The Grow Your Own Lunchbox Challenge is an initiative of the Mullumbimby Farmers’s Market. It is part of our ongoing commitment to educating the farmers of the future, and highlighting the importance of fresh, healthy, local food.

The event gives schools the opportunity to come together, share their kitchen garden story with each other and the wider community, and enjoy a little inter-school rivalry.

Participating schools compete in four categories:

  1. Box of Vegetables from the School Garden
  2. Preserved, Pickled or Dried Products
  3. Garden Fundraising Ideas
  4. Lunchbox Challenge

which sees groups of students given ten minutes to create a healthy lunchbox on the spot, using food sourced primarily from their garden.

Update: And the Winners Are …

Seven schools took part in the 2017 Challenge, which saw them come together at the market to share the stories of their gardens, display their produce and make lunch from some of the things they have grown.

Prizes were awarded to schools for the best dishes they created for their lunchboxes, and for the best initiatives and educational programs centred around their gardens.

Judges said they were blown away by the level of effort and enthusiasm they saw going into gardens and cooking programs in each and every school.

Special thanks to judges Rod Bruin, David Forrrest, Rebecca Barnes, Di Wilson, and compere Lissie Turner.

Prizes went to:

Best lunchbox main: Shearwater (Madagascar bean salad and bread)

Best lunchbox snack: Main Arm School (Mulberry muesli bars)

Best drink: Wilsons Creek (Davidsons plum cordial)

Best value added product: Mullumbimby Public School (herb-infused salts and oils)

Best Fundraising Idea: Main Arm (beeswax wraps)

Best Garden Program: Ocean Shores (lunchtime garden club)

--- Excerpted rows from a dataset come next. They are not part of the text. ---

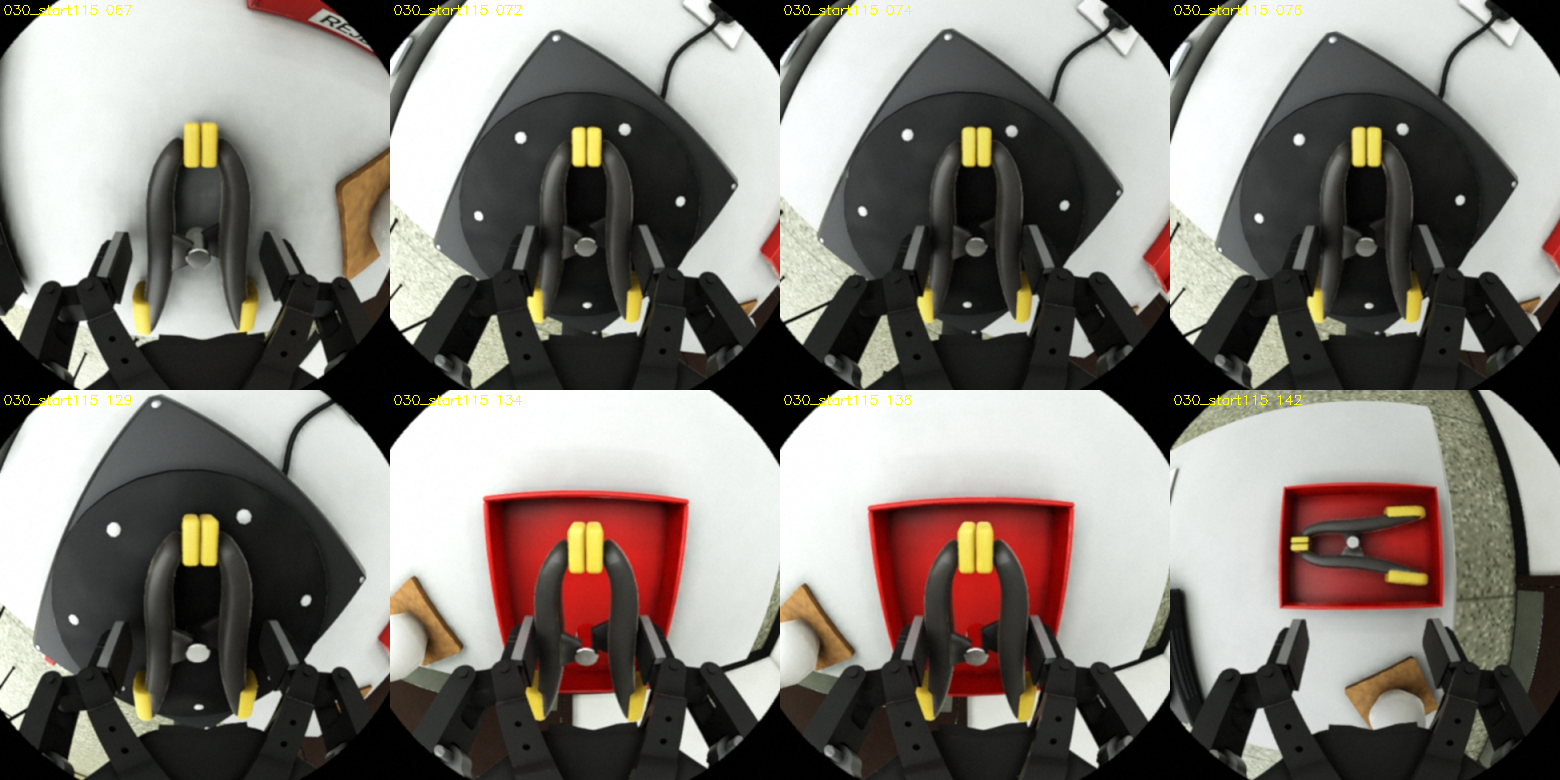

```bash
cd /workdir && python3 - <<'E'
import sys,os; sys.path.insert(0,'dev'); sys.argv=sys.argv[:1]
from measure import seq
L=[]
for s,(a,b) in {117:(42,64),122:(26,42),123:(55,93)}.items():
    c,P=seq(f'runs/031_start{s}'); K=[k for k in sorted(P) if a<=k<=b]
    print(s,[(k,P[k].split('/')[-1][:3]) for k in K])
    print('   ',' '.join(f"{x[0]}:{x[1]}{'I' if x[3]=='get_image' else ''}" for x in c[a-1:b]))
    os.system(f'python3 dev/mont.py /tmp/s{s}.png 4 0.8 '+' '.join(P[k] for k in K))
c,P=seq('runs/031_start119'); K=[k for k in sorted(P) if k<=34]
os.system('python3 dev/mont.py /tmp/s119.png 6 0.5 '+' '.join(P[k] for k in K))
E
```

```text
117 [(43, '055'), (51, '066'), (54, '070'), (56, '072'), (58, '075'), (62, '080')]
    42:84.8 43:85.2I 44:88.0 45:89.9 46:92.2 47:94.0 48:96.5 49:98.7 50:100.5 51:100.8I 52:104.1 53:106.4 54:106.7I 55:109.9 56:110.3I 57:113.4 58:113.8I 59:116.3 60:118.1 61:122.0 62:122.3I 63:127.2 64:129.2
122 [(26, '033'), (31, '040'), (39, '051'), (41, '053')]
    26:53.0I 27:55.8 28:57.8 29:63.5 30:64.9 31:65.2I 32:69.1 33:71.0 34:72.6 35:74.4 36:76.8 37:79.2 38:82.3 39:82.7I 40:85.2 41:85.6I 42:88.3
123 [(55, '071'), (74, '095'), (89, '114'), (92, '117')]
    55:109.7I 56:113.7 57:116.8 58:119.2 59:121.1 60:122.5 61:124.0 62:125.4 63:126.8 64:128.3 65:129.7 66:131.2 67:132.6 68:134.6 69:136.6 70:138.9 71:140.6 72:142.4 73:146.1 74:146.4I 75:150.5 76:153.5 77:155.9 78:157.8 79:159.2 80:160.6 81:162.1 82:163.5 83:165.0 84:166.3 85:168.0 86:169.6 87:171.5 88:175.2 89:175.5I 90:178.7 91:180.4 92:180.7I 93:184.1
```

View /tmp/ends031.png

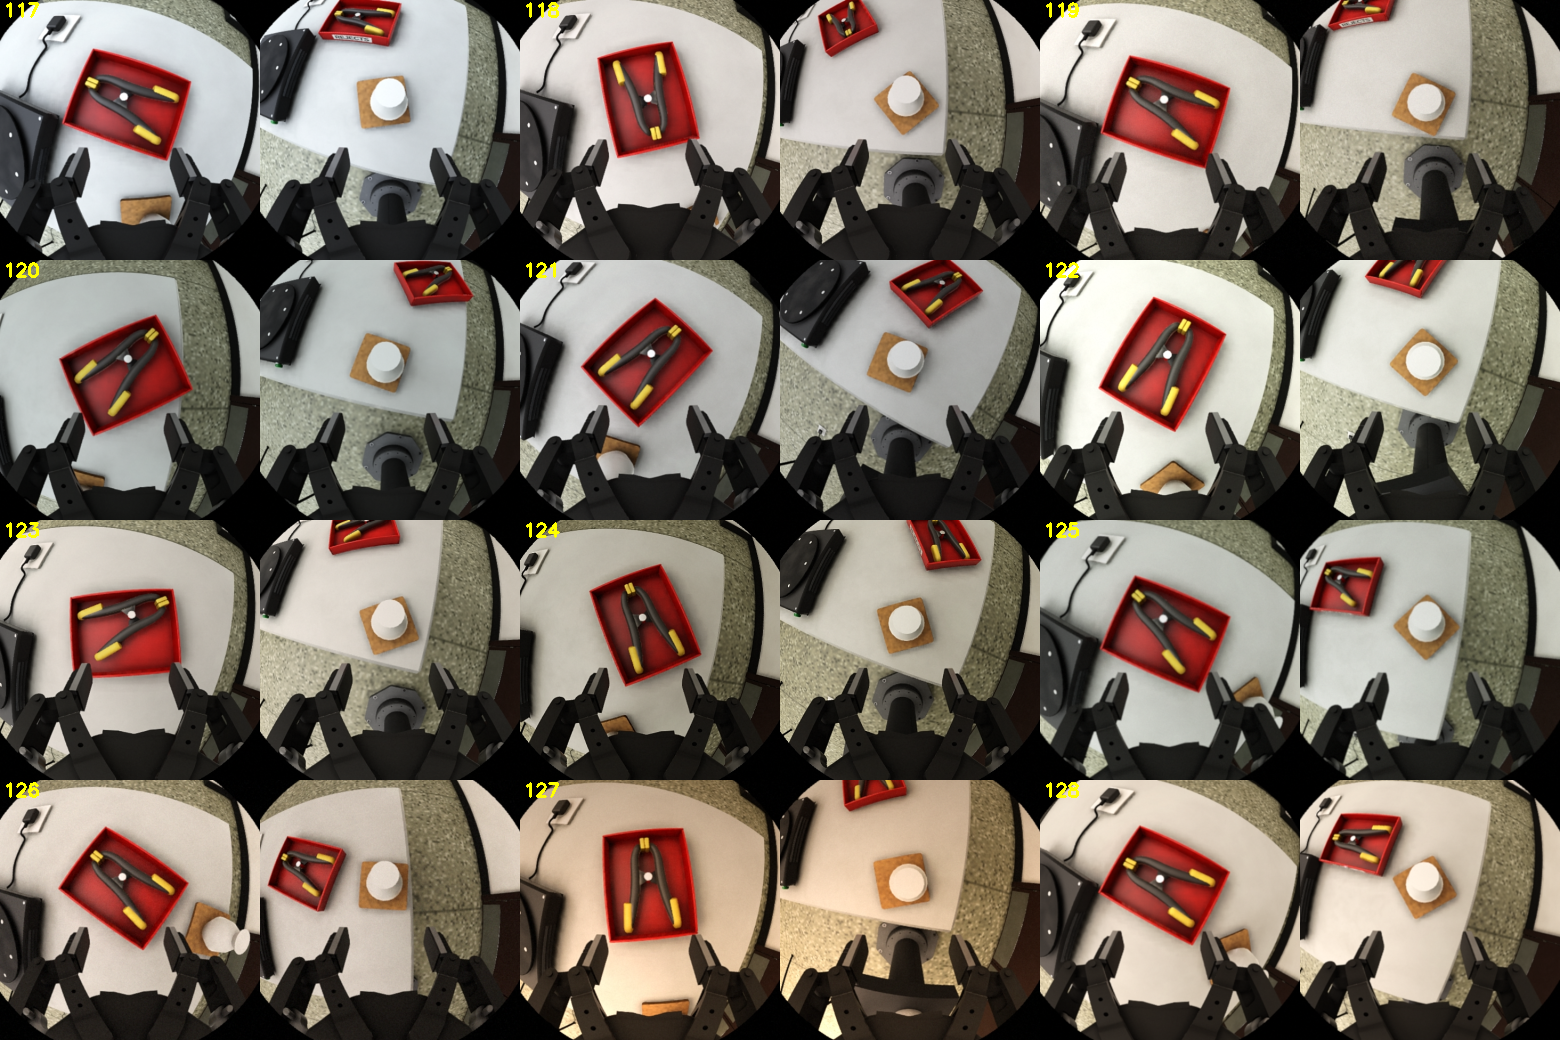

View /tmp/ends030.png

Best Innovation: Durrumbul (zig zag trellis)gyolunch9

Best Experimentation: Wilsons Creek (potato beds)

Best New Addition: Shearwater (chook tractor)

Best Education: Mullumbimby (seed swapping)

Best New Orchard and sunflower bed: The Pocket

President of the North Byron Farmers Market Association and judge for the Lunchbox Challenge, Rod Bruin, said local schools were doing such a brilliant job at educating kids about growing food.

“It’s getting more and more difficult to judge each year because now you’ve got a culture of growing at the schools and they’re getting better and better.

“Just like farmers get better as they get to know the same piece of land. It’s an ongoing knowledge building thing.”